Officers searched Hyre’s home Wednesday afternoon.

Hyre, who works for Giant Eagle, will be arraigned at 9 a.m. today in Akron Municipal Court.

Police say Bonnie Hyre is not expected to be charged.

The Children Services Board has not previously been involved with the Hyre family. the agency is now working with police and doctors, Humble said.

“It just breaks my heart for these children,” she said.

Kelsey, who will be in CBS custody when she is released from the hospital, was listed in satisfactory condition at Children’s Wednesday afternoon.

Steiner said the girl underwent surgery Saturday to bring a piece of her spine back into alignment.  But he said there is no known medical procedure to fuse a severed spine.

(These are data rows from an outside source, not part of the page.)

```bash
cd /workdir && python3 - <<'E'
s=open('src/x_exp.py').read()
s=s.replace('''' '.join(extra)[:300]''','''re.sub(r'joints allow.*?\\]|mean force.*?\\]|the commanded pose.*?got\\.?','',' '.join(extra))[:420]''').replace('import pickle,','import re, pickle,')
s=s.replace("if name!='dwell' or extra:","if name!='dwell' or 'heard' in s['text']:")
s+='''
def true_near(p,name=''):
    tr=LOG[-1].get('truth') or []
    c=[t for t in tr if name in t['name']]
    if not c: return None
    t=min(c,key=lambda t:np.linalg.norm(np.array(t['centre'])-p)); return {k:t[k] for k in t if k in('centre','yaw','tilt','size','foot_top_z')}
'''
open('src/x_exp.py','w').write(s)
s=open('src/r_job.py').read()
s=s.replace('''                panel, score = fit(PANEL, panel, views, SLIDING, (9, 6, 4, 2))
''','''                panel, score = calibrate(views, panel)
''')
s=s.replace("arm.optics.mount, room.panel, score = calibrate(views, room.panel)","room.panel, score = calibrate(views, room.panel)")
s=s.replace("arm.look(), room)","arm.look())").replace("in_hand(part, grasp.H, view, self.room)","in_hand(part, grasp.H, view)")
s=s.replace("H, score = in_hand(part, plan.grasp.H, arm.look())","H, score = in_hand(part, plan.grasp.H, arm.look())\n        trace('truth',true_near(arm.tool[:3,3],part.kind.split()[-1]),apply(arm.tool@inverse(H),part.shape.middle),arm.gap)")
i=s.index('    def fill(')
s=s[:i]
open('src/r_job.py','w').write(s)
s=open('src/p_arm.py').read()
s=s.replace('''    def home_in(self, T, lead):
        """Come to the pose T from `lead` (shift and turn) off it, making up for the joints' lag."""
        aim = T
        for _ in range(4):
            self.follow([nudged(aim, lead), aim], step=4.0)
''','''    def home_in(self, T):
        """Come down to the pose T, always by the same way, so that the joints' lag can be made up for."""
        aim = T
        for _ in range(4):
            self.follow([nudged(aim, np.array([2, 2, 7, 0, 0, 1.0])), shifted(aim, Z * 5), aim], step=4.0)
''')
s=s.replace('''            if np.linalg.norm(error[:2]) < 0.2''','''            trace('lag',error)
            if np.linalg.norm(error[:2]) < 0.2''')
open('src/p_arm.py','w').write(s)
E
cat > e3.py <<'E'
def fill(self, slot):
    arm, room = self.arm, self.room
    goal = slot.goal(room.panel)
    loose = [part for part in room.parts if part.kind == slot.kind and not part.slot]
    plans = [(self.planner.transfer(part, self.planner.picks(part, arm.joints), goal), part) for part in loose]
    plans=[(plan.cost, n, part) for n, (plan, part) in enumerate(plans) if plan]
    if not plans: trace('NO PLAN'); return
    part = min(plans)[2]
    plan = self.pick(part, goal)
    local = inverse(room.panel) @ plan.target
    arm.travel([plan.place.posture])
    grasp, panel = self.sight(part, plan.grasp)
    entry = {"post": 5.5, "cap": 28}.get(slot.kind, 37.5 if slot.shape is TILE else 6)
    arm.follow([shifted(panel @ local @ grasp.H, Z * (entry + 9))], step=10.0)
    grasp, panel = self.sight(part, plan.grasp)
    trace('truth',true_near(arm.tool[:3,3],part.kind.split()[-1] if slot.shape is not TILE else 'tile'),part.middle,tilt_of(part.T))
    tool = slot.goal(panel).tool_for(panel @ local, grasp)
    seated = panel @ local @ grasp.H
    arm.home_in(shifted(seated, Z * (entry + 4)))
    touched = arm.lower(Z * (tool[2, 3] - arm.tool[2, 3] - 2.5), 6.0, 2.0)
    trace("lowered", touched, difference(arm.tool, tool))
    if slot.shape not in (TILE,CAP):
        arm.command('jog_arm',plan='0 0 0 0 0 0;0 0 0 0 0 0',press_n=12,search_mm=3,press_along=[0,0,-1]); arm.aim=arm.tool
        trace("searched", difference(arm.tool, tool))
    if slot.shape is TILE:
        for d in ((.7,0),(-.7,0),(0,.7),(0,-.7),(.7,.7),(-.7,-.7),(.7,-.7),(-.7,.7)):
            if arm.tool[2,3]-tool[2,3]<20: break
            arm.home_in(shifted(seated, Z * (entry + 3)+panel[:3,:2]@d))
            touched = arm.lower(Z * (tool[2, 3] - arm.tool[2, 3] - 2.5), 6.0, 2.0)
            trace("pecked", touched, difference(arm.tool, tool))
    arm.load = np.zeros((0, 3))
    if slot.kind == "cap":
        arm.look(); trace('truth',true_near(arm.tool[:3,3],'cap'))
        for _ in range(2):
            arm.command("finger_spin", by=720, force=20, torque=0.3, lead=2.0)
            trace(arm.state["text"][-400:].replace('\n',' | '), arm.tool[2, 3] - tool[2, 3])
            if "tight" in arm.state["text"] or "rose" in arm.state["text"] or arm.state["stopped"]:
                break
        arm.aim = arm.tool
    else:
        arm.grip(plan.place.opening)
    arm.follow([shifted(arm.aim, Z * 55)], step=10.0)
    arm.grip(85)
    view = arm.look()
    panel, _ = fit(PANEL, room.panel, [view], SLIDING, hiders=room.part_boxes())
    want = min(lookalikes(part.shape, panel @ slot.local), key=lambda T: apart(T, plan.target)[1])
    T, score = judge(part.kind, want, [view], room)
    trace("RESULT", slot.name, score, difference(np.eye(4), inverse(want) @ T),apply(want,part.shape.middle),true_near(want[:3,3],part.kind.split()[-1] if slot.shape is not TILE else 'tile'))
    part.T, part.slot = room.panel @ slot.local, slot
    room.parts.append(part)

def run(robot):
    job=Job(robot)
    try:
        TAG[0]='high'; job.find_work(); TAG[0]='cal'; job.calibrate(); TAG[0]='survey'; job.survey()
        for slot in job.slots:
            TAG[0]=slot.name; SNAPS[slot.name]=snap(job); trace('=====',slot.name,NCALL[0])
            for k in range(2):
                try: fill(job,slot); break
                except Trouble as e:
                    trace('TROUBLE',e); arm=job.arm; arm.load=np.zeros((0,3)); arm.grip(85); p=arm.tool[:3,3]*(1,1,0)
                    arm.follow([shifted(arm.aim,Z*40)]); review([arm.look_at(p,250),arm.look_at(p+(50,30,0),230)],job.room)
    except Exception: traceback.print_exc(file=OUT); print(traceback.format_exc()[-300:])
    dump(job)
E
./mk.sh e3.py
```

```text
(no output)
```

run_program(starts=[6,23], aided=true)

“There is no way for that cord to repair itself,” the doctor said.

Kelsey will remain at Children’s for several days and will then be transferred to a rehabilitation center. Steiner said she will probably be confined to a wheelchair for the rest of her life.

Despite her ordeal, Steiner said Kelsey is “in great spirits” and called her “a real cutie.” When he visited her Wednesday afternoon, she was smiling and playing.

“Her legs will be paralyzed, but at this point, her personality is bubbly and wonderful,” he said.